Despite its significant economic recovery, Egypt continues to face persistent challenges, including high inflation, a weak currency, and concerns over external debt. “Egypt’s economy has impressively moved out of intensive care,” stated Hasnain Malik, head of emerging markets strategy at Tellimer.
At the year’s start, Egypt’s economy, burdened by debt, teetered on the edge after two years of stagnation. However, a series of reforms, including a 40% devaluation of the Egyptian pound in March, secured an $8 billion package from the International Monetary Fund (IMF), an additional $8 billion bailout from the European Union (EU), and a $35 billion investment from the United Arab Emirates (UAE).
Egypt has not yet entered the international bond markets, which would indicate a resurgence of investor confidence. Nonetheless, foreign investment has persisted in other forms, and the IMF’s latest country report on August 26 commended Egypt for its efforts to regain macroeconomic stability, which are beginning to show favorable outcomes.
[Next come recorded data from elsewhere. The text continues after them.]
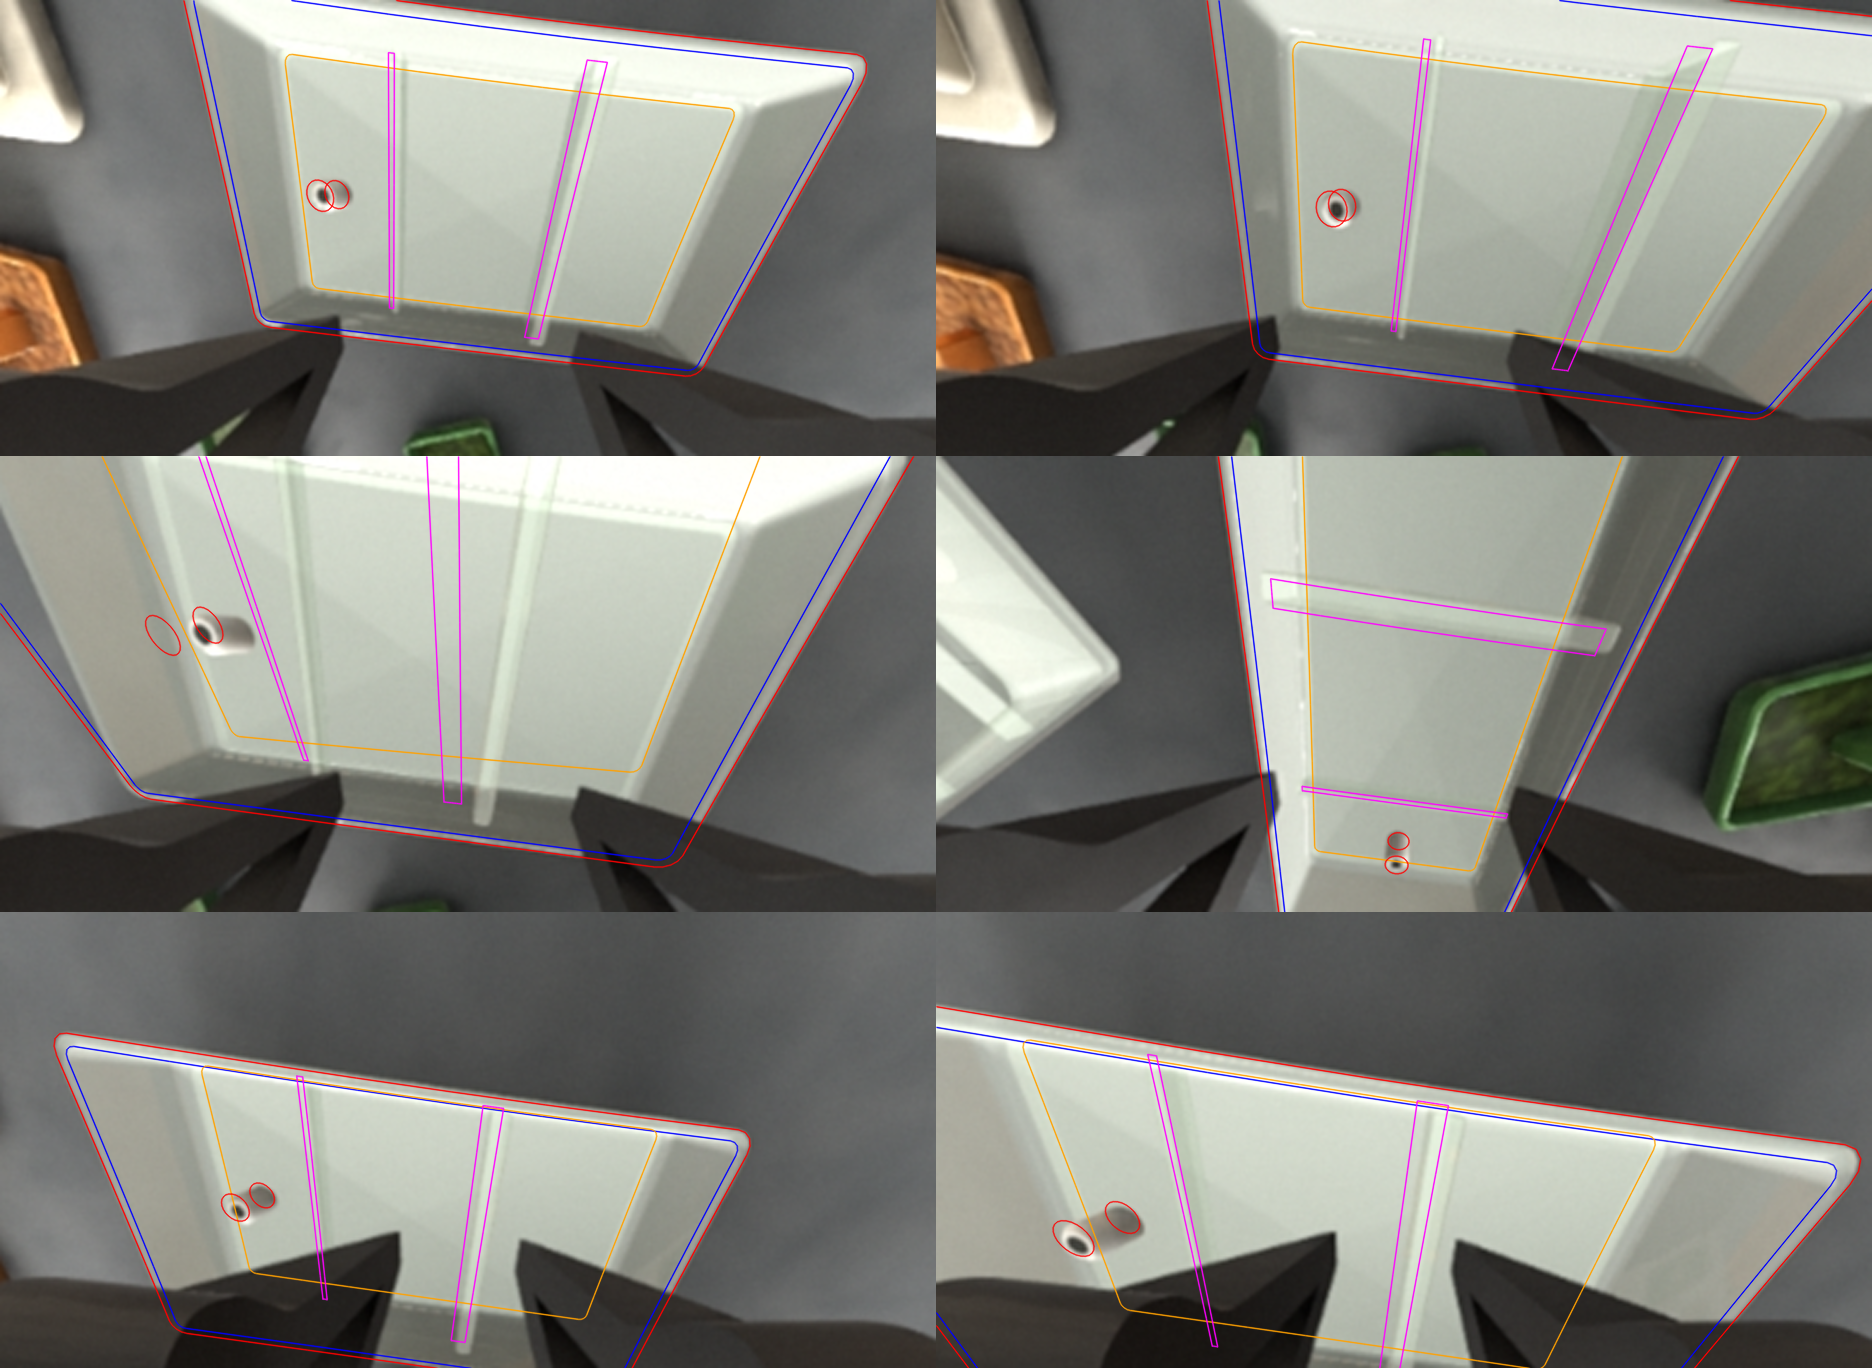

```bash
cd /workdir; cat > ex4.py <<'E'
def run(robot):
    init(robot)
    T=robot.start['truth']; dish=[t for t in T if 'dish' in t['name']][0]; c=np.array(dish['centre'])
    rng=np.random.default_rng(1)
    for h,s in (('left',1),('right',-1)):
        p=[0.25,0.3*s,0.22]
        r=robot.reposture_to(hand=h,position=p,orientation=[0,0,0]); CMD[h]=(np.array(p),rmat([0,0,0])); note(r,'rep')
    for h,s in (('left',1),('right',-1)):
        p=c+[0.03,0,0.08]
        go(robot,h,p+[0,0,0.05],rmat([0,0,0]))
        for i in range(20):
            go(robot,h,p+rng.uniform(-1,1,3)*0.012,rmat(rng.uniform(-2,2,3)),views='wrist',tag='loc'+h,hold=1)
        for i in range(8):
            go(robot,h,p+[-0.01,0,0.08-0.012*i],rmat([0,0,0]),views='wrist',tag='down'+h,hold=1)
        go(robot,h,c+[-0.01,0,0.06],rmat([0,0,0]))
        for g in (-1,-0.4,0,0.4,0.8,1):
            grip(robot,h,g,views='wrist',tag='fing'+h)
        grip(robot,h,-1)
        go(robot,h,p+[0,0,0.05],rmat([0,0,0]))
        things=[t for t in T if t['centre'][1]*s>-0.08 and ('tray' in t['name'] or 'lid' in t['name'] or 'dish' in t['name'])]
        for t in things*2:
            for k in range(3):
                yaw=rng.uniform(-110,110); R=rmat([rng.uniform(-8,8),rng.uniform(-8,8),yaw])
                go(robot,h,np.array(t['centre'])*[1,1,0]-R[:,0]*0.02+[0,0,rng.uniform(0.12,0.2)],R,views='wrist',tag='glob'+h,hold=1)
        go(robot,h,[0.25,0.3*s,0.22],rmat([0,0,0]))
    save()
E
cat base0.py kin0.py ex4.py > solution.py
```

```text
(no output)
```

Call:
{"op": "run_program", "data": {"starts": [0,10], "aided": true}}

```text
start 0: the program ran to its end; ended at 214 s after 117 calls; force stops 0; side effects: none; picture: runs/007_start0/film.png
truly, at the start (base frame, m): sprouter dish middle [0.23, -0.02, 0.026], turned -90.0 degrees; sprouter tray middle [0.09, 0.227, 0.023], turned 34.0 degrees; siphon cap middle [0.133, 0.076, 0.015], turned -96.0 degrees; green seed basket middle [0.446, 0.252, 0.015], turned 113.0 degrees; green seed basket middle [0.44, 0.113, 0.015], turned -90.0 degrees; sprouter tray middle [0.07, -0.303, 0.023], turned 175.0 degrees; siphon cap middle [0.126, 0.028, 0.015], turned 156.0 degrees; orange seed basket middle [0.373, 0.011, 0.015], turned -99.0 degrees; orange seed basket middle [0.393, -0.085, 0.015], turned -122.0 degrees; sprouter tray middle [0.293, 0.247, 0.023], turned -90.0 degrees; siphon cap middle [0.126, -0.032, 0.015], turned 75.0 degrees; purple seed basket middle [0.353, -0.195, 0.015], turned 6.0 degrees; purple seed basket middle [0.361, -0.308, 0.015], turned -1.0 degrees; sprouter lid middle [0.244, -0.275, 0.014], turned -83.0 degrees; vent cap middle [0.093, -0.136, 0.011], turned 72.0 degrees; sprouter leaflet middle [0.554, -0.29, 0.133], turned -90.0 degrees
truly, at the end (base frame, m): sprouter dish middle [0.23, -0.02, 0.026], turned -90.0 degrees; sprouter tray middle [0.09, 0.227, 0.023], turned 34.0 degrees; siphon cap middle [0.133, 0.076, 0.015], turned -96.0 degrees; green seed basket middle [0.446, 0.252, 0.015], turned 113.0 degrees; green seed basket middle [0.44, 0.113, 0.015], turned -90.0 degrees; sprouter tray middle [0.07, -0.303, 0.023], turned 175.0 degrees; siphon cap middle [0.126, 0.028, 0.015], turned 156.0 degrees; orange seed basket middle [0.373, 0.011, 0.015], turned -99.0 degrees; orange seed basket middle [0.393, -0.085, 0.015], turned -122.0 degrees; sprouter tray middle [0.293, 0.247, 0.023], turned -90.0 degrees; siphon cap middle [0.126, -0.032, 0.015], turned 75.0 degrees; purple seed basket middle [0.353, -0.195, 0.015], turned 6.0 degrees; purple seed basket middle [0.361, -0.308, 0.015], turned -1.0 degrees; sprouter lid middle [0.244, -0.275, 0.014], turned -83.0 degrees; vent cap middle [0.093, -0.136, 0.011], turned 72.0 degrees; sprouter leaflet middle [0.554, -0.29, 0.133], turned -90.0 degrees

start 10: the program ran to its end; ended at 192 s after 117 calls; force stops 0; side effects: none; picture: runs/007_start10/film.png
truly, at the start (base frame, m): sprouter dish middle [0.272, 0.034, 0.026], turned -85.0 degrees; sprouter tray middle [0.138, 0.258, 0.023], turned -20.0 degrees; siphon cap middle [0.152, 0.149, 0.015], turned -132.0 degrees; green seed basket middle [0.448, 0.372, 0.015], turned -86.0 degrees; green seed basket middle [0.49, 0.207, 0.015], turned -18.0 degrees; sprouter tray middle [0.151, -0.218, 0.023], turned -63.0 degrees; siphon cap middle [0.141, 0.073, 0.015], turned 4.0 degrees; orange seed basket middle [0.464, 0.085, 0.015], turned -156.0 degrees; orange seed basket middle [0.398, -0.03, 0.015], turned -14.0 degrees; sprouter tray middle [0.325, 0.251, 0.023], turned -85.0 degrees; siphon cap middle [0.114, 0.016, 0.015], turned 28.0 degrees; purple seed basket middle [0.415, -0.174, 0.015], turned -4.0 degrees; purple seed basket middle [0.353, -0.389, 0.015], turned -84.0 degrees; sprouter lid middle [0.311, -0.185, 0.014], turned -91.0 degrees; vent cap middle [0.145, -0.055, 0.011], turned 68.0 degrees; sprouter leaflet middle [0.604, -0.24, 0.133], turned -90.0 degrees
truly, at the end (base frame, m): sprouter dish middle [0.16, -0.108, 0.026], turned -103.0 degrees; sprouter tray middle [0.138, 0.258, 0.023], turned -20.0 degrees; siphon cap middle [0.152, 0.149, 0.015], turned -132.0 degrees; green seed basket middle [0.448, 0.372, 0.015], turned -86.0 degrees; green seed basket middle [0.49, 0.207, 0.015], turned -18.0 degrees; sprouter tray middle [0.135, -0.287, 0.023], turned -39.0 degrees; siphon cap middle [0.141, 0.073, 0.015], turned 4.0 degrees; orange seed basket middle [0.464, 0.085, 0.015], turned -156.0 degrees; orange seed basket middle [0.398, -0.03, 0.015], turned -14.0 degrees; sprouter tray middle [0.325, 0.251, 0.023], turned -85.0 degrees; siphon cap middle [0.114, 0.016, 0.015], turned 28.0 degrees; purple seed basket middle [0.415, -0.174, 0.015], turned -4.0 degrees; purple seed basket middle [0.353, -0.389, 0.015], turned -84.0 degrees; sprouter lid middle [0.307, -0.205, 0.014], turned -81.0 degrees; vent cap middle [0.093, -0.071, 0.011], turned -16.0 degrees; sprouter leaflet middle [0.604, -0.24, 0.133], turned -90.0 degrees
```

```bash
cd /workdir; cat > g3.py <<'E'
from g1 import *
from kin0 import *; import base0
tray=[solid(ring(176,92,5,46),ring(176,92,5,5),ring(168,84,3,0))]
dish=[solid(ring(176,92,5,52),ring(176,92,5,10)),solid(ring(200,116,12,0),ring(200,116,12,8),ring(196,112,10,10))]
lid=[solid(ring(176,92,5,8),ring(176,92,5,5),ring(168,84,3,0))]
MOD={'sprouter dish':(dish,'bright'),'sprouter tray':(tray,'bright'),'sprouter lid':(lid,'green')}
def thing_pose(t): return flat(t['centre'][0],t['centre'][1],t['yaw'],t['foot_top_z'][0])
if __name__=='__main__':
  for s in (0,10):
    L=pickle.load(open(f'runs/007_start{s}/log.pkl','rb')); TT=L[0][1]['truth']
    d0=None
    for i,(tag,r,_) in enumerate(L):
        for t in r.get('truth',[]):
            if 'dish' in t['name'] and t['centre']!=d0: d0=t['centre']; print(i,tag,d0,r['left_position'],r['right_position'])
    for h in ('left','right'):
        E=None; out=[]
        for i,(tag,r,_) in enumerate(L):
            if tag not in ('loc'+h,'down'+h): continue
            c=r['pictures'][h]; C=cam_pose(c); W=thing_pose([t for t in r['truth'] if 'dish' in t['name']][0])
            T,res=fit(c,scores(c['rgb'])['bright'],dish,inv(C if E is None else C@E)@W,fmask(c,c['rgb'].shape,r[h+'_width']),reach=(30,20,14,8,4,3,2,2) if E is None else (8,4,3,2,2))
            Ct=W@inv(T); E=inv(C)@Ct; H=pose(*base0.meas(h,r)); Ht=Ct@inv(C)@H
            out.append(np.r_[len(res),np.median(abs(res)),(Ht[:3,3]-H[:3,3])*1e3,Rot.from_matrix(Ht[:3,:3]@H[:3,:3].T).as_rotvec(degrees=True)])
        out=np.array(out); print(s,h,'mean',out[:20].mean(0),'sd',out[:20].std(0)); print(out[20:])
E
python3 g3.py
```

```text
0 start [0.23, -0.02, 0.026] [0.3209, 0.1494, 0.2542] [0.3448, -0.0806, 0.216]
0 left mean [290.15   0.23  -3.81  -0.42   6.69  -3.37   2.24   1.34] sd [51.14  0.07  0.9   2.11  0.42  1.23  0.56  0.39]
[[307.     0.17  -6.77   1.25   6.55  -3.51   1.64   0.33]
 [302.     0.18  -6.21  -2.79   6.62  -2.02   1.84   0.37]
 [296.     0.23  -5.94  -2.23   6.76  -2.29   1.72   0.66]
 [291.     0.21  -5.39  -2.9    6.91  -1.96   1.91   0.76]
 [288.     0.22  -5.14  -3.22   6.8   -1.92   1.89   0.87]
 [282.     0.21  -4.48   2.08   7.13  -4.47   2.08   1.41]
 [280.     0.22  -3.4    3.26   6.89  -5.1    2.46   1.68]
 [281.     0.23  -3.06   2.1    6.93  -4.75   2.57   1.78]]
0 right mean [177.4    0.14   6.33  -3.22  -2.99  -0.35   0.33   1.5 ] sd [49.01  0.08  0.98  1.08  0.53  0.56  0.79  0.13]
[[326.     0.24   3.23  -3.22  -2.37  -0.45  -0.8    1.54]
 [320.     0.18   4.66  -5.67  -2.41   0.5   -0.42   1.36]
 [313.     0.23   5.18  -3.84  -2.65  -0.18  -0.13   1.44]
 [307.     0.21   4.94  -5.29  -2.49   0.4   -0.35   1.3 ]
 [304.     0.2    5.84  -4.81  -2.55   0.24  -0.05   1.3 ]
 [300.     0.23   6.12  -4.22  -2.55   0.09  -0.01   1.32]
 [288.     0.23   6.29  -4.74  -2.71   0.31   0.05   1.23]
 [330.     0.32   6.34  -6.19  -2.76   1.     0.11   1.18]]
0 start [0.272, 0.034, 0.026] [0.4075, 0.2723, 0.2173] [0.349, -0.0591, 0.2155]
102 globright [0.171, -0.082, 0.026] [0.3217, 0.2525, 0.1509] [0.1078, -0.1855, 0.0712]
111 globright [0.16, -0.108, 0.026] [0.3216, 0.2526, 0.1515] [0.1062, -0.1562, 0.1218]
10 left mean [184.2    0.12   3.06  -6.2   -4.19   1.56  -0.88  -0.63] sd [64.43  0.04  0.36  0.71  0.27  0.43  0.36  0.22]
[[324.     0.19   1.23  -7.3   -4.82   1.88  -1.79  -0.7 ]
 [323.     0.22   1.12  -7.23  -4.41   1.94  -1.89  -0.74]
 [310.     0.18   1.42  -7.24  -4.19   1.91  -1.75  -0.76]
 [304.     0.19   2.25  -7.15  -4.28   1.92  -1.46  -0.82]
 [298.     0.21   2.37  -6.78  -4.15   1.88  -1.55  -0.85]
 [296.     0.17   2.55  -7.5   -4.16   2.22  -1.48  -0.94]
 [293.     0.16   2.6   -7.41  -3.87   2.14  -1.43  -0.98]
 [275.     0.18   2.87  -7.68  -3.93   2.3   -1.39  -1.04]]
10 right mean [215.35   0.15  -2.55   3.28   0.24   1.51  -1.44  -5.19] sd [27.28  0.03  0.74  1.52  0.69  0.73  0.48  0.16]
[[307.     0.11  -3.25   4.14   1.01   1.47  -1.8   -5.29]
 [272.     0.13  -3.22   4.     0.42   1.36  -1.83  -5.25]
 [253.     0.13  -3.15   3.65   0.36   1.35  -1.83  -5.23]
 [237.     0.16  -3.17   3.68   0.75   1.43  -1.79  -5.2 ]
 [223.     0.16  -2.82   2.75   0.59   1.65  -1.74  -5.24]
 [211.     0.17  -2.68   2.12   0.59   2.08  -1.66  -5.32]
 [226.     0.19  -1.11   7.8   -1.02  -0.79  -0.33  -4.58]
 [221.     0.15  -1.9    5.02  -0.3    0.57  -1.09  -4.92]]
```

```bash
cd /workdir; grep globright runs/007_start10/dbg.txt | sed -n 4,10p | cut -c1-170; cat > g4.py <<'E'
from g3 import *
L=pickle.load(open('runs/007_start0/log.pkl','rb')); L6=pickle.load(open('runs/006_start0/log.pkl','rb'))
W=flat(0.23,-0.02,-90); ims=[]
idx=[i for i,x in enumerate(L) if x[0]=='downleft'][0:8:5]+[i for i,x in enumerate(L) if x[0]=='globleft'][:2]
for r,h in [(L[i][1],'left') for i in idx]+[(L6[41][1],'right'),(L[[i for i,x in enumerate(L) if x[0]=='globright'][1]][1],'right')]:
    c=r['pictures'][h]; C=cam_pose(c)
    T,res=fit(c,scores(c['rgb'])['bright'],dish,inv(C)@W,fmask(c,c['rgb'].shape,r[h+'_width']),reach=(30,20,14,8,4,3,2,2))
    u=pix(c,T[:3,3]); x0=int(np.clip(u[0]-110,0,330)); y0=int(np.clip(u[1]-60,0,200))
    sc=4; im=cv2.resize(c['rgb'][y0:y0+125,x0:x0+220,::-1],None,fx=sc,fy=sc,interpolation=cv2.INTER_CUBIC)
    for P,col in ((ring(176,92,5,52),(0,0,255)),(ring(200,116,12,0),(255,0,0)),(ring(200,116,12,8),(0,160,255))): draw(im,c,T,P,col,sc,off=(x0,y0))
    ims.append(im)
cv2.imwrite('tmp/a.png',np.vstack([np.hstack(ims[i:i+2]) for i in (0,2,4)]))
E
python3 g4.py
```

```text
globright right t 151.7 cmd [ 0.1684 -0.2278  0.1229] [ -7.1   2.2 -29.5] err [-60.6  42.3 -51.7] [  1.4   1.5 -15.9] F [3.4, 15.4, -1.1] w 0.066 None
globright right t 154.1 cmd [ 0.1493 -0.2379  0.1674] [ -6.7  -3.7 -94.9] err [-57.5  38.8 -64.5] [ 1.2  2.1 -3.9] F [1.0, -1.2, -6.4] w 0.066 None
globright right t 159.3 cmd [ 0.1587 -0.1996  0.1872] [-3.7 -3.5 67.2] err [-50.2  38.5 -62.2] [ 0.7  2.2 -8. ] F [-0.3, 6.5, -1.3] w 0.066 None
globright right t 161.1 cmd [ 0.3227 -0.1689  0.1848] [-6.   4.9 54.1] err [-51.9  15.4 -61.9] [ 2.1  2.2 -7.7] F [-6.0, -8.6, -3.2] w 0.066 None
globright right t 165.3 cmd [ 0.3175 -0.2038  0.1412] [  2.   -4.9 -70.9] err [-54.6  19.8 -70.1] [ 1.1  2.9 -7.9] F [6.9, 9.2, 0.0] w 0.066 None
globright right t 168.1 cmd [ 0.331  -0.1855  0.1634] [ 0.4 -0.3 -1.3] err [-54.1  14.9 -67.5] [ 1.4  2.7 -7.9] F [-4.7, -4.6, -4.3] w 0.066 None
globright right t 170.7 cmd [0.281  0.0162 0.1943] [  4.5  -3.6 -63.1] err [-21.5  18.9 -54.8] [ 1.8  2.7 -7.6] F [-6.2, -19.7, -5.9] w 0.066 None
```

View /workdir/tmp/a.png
“The exchange rate unification and the associated monetary policy tightening have reduced speculation, attracted foreign inflows, and tempered price increases,” said Antoinette M. Sayeh, deputy managing director at the IMF, in the report.
As of August 28, Egypt’s long-term 2033 eurobonds were valued at 81.77 cents to the dollar, a rise from 62 cents in January, reflecting a significantly improved outlook, as per S&P data. The central bank reported that foreign reserves had hit a record high of $46.5 billion at July’s end.
Yet, despite the influx of capital, the long-term viability of Egypt’s economic recovery remains questionable. Critics argue that the new influx of funds is merely a short-term solution that will evaporate unless Egypt’s private sector expands and the country reduces its reliance on foreign debt. The currency is still weak at E£48 to the dollar, and inflation, though reduced, remains high at 25.1% as of July.